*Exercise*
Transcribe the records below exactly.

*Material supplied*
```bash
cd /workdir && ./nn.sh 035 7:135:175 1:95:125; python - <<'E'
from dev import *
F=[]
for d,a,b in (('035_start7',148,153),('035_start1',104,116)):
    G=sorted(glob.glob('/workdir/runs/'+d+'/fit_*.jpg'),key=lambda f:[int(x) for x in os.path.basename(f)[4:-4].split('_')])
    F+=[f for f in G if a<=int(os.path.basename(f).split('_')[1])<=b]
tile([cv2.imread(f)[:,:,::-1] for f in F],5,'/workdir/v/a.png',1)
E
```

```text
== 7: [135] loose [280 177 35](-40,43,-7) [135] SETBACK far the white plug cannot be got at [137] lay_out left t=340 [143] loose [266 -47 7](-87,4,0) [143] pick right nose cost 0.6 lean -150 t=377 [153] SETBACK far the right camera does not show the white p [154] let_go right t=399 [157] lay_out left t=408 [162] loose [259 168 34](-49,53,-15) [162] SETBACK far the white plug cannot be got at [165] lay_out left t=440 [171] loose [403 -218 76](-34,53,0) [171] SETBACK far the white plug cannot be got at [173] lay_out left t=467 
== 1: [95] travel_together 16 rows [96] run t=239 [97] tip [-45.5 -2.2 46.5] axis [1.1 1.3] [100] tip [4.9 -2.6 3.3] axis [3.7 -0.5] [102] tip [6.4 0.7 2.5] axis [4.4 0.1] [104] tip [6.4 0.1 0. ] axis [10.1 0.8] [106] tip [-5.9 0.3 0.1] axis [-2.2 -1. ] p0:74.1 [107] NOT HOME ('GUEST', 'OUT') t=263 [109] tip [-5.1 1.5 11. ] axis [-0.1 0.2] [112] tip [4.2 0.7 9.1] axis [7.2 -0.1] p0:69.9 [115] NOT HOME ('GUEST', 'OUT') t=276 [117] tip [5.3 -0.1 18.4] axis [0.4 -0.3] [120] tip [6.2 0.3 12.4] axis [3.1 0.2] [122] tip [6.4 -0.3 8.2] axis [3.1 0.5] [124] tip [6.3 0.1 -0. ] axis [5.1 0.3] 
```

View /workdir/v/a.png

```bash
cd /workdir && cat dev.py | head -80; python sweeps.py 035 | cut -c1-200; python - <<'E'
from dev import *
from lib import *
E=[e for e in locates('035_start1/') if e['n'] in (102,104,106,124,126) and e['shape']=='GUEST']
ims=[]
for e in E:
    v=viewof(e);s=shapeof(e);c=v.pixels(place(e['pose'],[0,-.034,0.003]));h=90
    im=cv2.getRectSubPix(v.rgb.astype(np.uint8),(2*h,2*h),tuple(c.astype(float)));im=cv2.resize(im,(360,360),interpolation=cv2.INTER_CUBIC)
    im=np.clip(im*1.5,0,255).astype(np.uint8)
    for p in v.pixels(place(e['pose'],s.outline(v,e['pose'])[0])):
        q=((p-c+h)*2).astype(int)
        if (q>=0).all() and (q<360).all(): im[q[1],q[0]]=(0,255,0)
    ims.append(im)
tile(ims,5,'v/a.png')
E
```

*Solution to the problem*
```bash
cd /workdir && ./nn.sh 035 7:135:175 1:95:125; python - <<'E'
from dev import *
F=[]
for d,a,b in (('035_start7',148,153),('035_start1',104,116)):
    G=sorted(glob.glob('/workdir/runs/'+d+'/fit_*.jpg'),key=lambda f:[int(x) for x in os.path.basename(f)[4:-4].split('_')])
    F+=[f for f in G if a<=int(os.path.basename(f).split('_')[1])<=b]
tile([cv2.imread(f)[:,:,::-1] for f in F],5,'/workdir/v/a.png',1)
E
```

```text
== 7: [135] loose [280 177 35](-40,43,-7) [135] SETBACK far the white plug cannot be got at [137] lay_out left t=340 [143] loose [266 -47 7](-87,4,0) [143] pick right nose cost 0.6 lean -150 t=377 [153] SETBACK far the right camera does not show the white p [154] let_go right t=399 [157] lay_out left t=408 [162] loose [259 168 34](-49,53,-15) [162] SETBACK far the white plug cannot be got at [165] lay_out left t=440 [171] loose [403 -218 76](-34,53,0) [171] SETBACK far the white plug cannot be got at [173] lay_out left t=467 
== 1: [95] travel_together 16 rows [96] run t=239 [97] tip [-45.5 -2.2 46.5] axis [1.1 1.3] [100] tip [4.9 -2.6 3.3] axis [3.7 -0.5] [102] tip [6.4 0.7 2.5] axis [4.4 0.1] [104] tip [6.4 0.1 0. ] axis [10.1 0.8] [106] tip [-5.9 0.3 0.1] axis [-2.2 -1. ] p0:74.1 [107] NOT HOME ('GUEST', 'OUT') t=263 [109] tip [-5.1 1.5 11. ] axis [-0.1 0.2] [112] tip [4.2 0.7 9.1] axis [7.2 -0.1] p0:69.9 [115] NOT HOME ('GUEST', 'OUT') t=276 [117] tip [5.3 -0.1 18.4] axis [0.4 -0.3] [120] tip [6.2 0.3 12.4] axis [3.1 0.2] [122] tip [6.4 -0.3 8.2] axis [3.1 0.5] [124] tip [6.3 0.1 -0. ] axis [5.1 0.3] 
```

View /workdir/v/a.png

```bash
cd /workdir && cat dev.py | head -80; python sweeps.py 035 | cut -c1-200; python - <<'E'
from dev import *
from lib import *
E=[e for e in locates('035_start1/') if e['n'] in (102,104,106,124,126) and e['shape']=='GUEST']
ims=[]
for e in E:
    v=viewof(e);s=shapeof(e);c=v.pixels(place(e['pose'],[0,-.034,0.003]));h=90
    im=cv2.getRectSubPix(v.rgb.astype(np.uint8),(2*h,2*h),tuple(c.astype(float)));im=cv2.resize(im,(360,360),interpolation=cv2.INTER_CUBIC)
    im=np.clip(im*1.5,0,255).astype(np.uint8)
    for p in v.pixels(place(e['pose'],s.outline(v,e['pose'])[0])):
        q=((p-c+h)*2).astype(int)
        if (q>=0).all() and (q<360).all(): im[q[1],q[0]]=(0,255,0)
    ims.append(im)
tile(ims,5,'v/a.png')
E
```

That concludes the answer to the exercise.